От волнения я совсем забыла, что неплохо было бы назвать Фицроя по имени, но бабуля не дала мне договорить.

– Надеюсь, не только хорошее, – вынув изо рта трубку, произнесла она низким хрипловатым голосом, – потому что лести я не переношу.

– Я очень ценю это качество в людях, – отозвалась я.

– Пока только хорошее, – встрял Фицрой.

– Что ж, я подпорчу впечатление, – заявила старушка и её левретка утвердительно тявкнула. – Фостер, значит.

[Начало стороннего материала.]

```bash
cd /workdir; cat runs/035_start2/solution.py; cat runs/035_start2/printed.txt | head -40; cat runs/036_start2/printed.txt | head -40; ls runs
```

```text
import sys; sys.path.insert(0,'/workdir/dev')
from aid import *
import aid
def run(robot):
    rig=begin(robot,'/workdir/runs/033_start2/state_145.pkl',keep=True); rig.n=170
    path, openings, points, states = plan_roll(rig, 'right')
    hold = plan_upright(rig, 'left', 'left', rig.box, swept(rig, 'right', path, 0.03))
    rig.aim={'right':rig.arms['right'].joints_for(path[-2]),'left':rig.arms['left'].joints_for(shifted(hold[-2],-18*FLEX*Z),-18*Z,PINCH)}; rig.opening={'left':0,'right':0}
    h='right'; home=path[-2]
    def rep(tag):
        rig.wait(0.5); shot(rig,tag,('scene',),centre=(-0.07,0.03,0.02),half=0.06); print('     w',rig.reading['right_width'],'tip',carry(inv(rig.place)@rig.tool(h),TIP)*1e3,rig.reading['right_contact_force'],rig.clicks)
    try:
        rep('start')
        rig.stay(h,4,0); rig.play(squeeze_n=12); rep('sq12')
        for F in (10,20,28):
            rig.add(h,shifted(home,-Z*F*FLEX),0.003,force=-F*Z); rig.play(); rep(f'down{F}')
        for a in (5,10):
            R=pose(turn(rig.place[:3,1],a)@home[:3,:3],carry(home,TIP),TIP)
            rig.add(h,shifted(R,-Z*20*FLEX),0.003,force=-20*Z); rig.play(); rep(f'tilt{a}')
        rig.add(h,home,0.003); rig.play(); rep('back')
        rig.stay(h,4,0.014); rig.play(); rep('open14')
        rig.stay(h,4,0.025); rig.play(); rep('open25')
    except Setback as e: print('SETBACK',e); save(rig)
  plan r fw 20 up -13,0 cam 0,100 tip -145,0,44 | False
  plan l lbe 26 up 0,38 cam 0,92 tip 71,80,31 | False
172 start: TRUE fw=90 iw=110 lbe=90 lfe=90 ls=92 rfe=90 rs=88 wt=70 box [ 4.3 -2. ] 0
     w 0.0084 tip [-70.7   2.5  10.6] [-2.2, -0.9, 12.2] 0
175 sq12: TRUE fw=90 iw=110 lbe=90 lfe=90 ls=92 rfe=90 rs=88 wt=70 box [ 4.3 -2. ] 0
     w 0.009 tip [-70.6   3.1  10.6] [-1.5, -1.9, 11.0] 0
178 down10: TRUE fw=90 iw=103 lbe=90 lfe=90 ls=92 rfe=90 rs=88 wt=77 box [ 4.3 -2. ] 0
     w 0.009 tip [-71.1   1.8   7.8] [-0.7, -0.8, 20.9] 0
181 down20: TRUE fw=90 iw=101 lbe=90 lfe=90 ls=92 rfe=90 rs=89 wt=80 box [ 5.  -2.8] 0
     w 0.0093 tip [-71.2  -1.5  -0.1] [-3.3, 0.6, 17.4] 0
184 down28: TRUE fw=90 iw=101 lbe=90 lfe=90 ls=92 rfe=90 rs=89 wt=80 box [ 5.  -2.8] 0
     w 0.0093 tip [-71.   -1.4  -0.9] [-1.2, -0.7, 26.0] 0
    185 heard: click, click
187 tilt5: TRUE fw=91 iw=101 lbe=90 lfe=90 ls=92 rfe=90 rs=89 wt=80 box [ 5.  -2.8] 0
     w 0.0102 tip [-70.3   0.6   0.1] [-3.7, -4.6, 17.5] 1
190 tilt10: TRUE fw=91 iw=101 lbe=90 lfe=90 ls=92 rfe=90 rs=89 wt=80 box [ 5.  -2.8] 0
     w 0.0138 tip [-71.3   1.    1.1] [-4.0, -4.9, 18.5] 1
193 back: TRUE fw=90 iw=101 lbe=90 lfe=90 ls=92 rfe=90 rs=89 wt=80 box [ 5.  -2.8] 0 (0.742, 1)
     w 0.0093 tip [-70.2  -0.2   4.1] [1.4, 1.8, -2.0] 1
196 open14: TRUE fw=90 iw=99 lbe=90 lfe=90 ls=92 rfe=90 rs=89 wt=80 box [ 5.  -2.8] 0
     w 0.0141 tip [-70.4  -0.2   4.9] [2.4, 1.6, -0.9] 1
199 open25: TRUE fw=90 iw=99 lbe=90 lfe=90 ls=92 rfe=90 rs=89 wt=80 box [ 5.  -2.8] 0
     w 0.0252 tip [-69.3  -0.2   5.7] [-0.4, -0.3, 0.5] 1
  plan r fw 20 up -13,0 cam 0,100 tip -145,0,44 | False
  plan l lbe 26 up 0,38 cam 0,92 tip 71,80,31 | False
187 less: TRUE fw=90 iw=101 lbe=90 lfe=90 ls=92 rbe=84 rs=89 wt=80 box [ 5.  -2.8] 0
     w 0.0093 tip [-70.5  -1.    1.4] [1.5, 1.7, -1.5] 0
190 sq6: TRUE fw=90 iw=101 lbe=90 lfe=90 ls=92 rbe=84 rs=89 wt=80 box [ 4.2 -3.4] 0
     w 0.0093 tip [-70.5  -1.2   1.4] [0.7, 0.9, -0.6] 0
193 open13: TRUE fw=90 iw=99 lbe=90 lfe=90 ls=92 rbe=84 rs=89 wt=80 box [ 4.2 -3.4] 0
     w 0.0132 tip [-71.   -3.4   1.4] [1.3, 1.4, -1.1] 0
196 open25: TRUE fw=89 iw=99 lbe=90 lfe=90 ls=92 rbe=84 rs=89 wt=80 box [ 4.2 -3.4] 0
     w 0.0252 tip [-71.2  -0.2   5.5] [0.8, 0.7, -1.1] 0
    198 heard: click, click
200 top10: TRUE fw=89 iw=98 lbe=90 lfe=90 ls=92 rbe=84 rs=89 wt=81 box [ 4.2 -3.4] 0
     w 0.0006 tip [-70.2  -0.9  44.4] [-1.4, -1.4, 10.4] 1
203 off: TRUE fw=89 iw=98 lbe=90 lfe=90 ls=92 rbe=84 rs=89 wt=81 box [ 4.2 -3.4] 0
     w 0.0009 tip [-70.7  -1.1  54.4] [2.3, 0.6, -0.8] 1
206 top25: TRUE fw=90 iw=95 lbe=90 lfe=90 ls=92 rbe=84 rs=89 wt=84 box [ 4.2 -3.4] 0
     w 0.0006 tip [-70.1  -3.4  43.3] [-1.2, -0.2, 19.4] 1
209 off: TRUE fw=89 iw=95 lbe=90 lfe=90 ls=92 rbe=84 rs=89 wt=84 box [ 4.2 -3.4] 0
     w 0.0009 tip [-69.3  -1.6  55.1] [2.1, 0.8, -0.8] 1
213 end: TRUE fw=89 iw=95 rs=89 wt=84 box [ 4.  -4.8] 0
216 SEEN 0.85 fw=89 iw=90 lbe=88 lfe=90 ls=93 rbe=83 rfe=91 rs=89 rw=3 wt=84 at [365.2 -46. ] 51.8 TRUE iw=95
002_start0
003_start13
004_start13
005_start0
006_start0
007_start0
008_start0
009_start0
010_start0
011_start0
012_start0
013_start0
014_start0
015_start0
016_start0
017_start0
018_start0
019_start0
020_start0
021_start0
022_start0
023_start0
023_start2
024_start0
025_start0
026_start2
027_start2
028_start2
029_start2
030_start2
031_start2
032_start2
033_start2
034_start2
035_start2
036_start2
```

У вас акцент, как у представителей среднего класса Фелильи, но вы не из Фелильи. Третий континент, верно? Лицо без гражданства с раздутыми амбициями? Как вы вообще доучились до четвёртого курса?

Ясно, бабуля мне не рада. Гонора в ней столько, что на всех ла риорцев с лихвой хватит. Но чувствуется, что он не на пустом месте развился. Энергетика её настолько сильна, что меня чуть ли не сметало от осознания собственной никчёмности. Держу пари, Алисия Вальенде – обладательница не одной стихии, а двух. Ставлю на воздух. А вот вторая… Огонь? Нет, скорее, земля. Вон как под ногами дрожит.

– Прекрасно доучилась, – ответила я. – Если бы моей целью было замужество и гражданство, я бы вышла замуж ещё на первом курсе, ибо красотой, как видите, не обижена. Умом тоже. Я здесь, чтобы отомстить эльвам за смерть родных и друзей, за разрушенные города, за годы страха, голода и нищеты.